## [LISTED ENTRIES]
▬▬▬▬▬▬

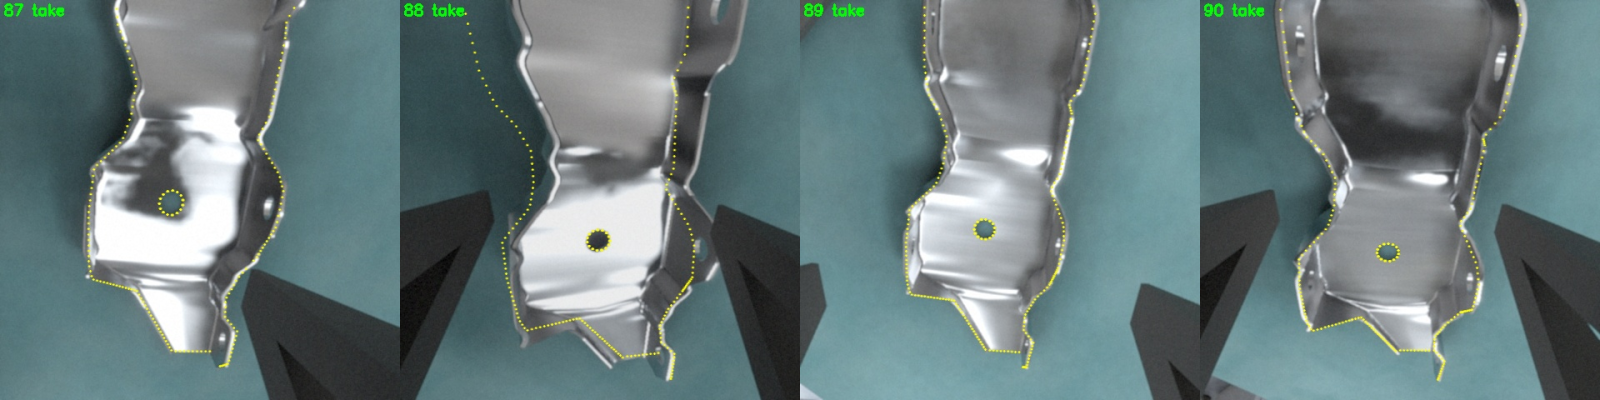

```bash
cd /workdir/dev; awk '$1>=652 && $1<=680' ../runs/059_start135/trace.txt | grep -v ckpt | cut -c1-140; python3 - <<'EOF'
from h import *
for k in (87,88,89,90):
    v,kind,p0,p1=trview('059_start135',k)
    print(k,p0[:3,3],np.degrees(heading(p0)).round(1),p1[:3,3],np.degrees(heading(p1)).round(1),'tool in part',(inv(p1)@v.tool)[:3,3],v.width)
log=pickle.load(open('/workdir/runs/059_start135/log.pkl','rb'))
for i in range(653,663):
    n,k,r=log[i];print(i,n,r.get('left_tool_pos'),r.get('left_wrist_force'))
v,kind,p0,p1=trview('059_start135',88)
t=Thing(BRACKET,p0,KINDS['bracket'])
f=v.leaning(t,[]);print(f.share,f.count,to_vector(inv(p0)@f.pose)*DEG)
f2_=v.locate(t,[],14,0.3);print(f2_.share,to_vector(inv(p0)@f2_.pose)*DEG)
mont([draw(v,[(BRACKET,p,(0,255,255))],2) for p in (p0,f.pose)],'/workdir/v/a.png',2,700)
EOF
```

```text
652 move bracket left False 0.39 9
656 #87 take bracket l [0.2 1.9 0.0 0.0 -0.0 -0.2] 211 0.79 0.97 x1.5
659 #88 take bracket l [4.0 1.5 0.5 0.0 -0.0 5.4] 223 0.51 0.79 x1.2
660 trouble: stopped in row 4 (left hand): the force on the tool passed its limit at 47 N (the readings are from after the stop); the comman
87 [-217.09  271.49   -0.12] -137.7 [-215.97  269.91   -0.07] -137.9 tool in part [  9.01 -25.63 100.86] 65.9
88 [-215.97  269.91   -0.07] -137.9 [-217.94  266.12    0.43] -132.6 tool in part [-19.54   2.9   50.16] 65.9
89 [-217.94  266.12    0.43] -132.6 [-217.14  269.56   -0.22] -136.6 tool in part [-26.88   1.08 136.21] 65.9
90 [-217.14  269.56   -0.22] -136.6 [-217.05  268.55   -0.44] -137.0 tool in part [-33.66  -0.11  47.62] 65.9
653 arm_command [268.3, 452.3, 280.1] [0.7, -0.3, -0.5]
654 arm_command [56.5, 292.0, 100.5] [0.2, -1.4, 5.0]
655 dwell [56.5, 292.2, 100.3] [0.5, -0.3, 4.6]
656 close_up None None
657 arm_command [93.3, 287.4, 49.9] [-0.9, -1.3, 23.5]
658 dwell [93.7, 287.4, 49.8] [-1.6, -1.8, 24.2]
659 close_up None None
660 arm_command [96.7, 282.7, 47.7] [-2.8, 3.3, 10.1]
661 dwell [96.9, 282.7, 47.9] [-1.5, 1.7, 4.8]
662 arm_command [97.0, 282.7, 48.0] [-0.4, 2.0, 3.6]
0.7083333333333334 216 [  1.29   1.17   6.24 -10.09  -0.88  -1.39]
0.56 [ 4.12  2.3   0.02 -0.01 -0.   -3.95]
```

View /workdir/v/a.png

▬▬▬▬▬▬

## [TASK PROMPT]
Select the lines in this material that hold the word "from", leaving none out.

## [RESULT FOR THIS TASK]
from h import *
660 trouble: stopped in row 4 (left hand): the force on the tool passed its limit at 47 N (the readings are from after the stop); the comman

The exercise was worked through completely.